Solving for the relationship between lightest and heaviest:
Lightest + Heaviest \(= 21 - 9 = 12\)

So: Heaviest \(= 12 -\) Lightest

Process Skill: APPLY CONSTRAINTS - Using both given conditions to create solvable relationships

4. Maximize the lightest box weight

Now for the key insight: to maximize the weight of the lightest box, we need to think about what limits it.

From our median constraint, we know that the heaviest box must weigh at least \(9\) kg (since it can't be lighter than the median). So:
Heaviest \(\geq 9\)

Substituting our relationship from step 3:
\(12 -\) Lightest \(\geq 9\)
\(12 - 9 \geq\) Lightest
\(3 \geq\) Lightest

This means the lightest box can weigh at most \(3\) kg.

Let's verify this works: If the lightest box weighs \(3\) kg, then the heaviest box weighs \(12 - 3 = 9\) kg.
Our three weights would be: \(3, 9, 9\)

• Average: \((3 + 9 + 9) \div 3 = 21 \div 3 = 7\) ✓
• Median: \(9\) ✓
• All constraints satisfied ✓

Process Skill: CONSIDER ALL CASES - Recognizing that maximizing one variable requires minimizing others within constraints

Final Answer

The maximum possible weight of the lightest box is \(3\) kilograms.

This occurs when the three boxes weigh \(3\) kg, \(9\) kg, and \(9\) kg respectively, which satisfies both the average constraint (\(7\) kg) and median constraint (\(9\) kg).

The answer is (C) \(3\).

Common Faltering Points

Errors while devising the approach

1. Misinterpreting what "maximum weight of the lightest box" means

Students often confuse this with finding the maximum weight among all three boxes, rather than understanding we want to make the smallest weight as large as possible while satisfying constraints.

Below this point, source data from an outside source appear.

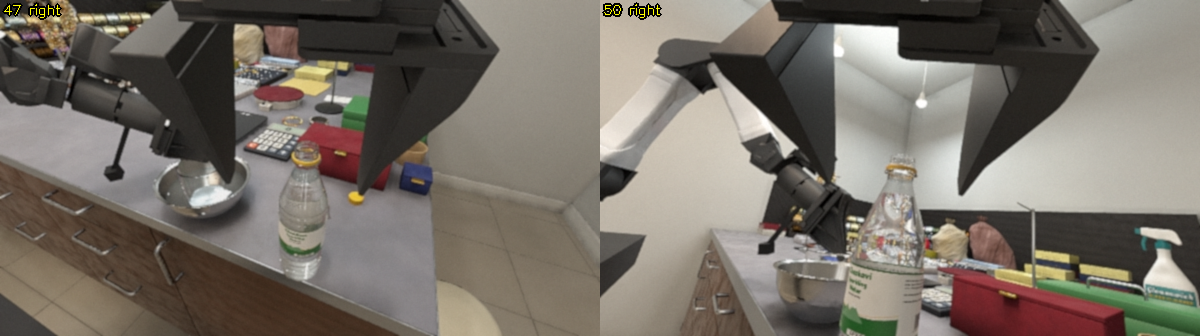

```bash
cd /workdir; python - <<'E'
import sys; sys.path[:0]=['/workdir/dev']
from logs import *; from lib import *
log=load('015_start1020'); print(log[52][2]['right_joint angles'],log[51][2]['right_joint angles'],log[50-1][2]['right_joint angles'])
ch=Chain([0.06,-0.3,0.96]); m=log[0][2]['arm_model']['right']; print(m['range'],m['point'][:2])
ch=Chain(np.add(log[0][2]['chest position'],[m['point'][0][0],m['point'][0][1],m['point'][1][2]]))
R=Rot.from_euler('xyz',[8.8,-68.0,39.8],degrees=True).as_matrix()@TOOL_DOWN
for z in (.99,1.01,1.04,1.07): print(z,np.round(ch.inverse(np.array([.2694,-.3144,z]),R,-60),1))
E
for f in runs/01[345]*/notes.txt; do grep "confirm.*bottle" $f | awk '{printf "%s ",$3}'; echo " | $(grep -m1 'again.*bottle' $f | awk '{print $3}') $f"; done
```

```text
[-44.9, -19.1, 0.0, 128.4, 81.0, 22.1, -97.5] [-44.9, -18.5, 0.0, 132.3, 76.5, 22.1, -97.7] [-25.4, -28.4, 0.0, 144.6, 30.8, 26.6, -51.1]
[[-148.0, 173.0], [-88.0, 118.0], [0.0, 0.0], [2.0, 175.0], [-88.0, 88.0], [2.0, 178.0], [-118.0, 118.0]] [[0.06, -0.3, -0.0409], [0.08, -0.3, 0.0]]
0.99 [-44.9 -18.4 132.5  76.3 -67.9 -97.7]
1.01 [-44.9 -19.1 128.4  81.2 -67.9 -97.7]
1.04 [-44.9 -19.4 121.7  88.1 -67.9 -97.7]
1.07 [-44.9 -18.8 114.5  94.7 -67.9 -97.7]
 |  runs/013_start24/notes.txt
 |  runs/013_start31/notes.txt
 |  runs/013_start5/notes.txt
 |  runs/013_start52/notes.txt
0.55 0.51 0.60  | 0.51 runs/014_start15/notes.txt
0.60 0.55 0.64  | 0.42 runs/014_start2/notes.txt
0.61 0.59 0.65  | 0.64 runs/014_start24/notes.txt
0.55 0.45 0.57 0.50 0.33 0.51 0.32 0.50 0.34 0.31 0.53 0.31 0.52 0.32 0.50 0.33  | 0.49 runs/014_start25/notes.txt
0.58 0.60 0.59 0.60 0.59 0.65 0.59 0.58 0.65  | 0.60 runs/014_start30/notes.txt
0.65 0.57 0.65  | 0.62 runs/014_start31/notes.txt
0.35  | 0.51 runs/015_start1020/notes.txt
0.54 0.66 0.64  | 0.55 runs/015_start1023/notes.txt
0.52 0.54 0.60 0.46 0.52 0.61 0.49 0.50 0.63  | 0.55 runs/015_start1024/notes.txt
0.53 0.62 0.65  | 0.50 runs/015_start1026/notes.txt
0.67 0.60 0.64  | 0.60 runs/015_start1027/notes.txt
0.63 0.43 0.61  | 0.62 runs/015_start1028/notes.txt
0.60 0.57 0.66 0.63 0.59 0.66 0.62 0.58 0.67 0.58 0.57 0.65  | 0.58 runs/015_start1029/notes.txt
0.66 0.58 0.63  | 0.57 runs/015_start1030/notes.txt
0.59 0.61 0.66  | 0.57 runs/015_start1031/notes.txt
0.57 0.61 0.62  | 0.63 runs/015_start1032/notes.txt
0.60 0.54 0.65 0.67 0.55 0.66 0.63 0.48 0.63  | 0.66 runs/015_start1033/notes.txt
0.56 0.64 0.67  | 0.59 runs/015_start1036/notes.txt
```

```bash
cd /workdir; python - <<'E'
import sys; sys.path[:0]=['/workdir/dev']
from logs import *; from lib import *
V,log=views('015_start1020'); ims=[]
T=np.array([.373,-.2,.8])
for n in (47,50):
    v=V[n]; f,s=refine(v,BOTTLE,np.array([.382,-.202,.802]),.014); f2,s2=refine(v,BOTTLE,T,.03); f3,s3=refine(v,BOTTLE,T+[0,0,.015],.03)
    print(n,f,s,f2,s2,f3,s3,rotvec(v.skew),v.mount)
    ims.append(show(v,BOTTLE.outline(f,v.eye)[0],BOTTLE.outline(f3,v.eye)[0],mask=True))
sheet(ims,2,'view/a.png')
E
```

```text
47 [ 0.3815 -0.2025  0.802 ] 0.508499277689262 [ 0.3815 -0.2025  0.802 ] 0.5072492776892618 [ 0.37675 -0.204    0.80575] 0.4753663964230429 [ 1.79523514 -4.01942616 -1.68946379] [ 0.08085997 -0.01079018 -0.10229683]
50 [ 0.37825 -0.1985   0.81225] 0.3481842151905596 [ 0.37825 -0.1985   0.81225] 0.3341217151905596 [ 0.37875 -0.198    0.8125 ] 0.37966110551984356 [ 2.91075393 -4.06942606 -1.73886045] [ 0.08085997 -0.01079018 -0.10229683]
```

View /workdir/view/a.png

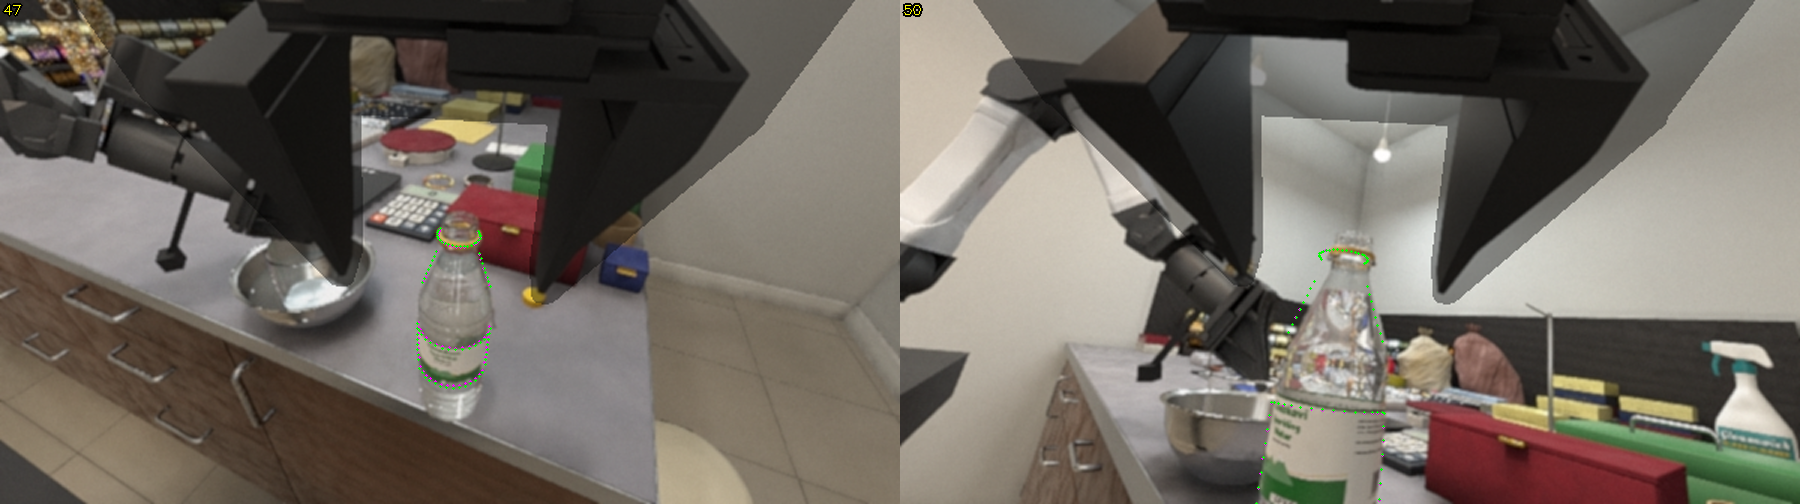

2. Not properly utilizing the median constraint

Many students forget that with three values, the median fixes the middle value at exactly \(9\) kg. They might treat this as just "one of the boxes weighs \(9\) kg" without recognizing the ordering constraint (lightest \(\leq 9 \leq\) heaviest).

3. Setting up the wrong optimization direction

Students may try to maximize the lightest box without recognizing that this requires minimizing the heaviest box within the given constraints.

Errors while executing the approach

1. Arithmetic errors in constraint manipulation

When solving \(12 -\) Lightest \(\geq 9\), students commonly make algebraic mistakes, such as getting Lightest \(\geq 3\) instead of Lightest \(\leq 3\), or incorrectly calculating \(12 - 9\).

2. Incorrectly applying the median constraint

Students might set up the constraint as Heaviest \(> 9\) (strictly greater) instead of Heaviest \(\geq 9\), leading them to conclude the maximum lightest weight is less than \(3\).

3. Failing to verify the solution satisfies all constraints

Students may arrive at the correct answer but fail to check that weights \((3, 9, 9)\) actually give average \(= 7\) and median \(= 9\), missing computational errors.

Errors while selecting the answer

No likely faltering points

Once students correctly execute the approach and find that the lightest box can weigh at most \(3\) kg, the answer selection is straightforward since \(3\) directly corresponds to choice (C).